Il primo motivo è inammissibile in quanto è formulato in termini generici e contrari al principio di autosufficienza del ricorso, non avendo la ricorrente prodotto agli atti il provvedimento impugnato ovvero riprodotto le parti essenziali dell’avviso di accertamento oggetto delle censure. In base al suddetto principio, sancito dall’art. 366 c.p.c., nel giudizio tributario, qualora il ricorrente censuri la sentenza di una commissione tributaria regionale sotto il profilo del vizio di motivazione nel giudizio sulla congruità della motivazione dell’avviso di accertamento, è necessario che il ricorso riporti testualmente i passi della motivazione di detto avviso, che si assumono erroneamente interpretati o pretermessi, al fine di consentire la verifica della censura esclusivamente mediante l’esame del ricorso. In tema di ricorso per cassazione, invero, l’esercizio del potere di esame diretto degli atti del giudizio di merito, riconosciuto alla S.C. ove sia denunciato un “error in procedendo”, presuppone l’ammissibilità del motivo, ossia che la parte riporti in ricorso, nel rispetto del principio di autosufficienza, gli elementi ed i riferimenti che consentono di individuare, nei suoi termini esatti e non genericamente, il vizio suddetto, così da consentire alla Corte di effettuare il controllo sul corretto svolgimento dell'”iter” processuale senza compiere generali verifiche degli atti.(tra le tante, Cass. n. 23834 del 2019).

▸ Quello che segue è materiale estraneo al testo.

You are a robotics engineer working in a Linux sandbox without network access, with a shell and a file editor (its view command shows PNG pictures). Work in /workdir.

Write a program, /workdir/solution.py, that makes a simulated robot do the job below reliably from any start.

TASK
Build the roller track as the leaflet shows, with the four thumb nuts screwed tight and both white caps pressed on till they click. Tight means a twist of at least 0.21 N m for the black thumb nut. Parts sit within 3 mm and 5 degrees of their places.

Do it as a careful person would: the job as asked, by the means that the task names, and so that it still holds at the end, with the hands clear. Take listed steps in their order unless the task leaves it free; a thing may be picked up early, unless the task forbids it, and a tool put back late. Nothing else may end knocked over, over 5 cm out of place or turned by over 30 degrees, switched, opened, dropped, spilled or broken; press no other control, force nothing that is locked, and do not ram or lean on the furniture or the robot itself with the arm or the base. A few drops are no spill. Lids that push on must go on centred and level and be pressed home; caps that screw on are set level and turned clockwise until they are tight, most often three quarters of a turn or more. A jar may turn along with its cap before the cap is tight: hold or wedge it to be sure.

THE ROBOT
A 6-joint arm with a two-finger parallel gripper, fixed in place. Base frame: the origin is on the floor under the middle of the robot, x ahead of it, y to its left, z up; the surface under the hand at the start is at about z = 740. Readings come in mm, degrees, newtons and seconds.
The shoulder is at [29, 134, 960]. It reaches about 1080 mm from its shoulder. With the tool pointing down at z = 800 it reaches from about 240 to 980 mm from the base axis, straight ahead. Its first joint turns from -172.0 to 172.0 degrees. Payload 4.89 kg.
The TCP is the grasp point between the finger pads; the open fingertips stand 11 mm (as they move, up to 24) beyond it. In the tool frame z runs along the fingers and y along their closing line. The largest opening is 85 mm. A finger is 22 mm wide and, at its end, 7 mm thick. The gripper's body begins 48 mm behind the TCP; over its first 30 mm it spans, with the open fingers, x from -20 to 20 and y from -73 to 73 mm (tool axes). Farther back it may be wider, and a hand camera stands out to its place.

Anche il secondo motivo è inammissibile perchè si risolve in una on consentita, in questa sede, valutazione alternativa del materiale probatorio acquisito agli atti. Il giudice dell’appello, infatti, ha formulato un giudizio di adeguatezza del comportamento processuale dell’Ufficio, avuto riguardo all’onere probatorio che lo riguardava, avendo tenuto conto degli elementi emersi dalla procedura DOCFA, per sua natura fortemente partecipativa e rispettosa delle deduzioni di parte.

Il ricorso, alla luce di quanto precede, deve essere rigettato.

Nulla per le spese in assenza di attività difensiva della controricorrente.

P.Q.M.

La Corte rigetta il ricorso.

Ai sensi del D.P.R. n. 115 del 2002, art. 13, comma 1 quater, dà atto della sussistenza dei presupposti processuali per il versamento, da parte della ricorrente, dell’ulteriore importo a titolo di contributo unificato pari a quello spettante per il ricorso principale, a norma dello stesso art. 13, comma 1-bis, se dovuto.

Così deciso in Roma, adunanza camerale, il 20 novembre 2019.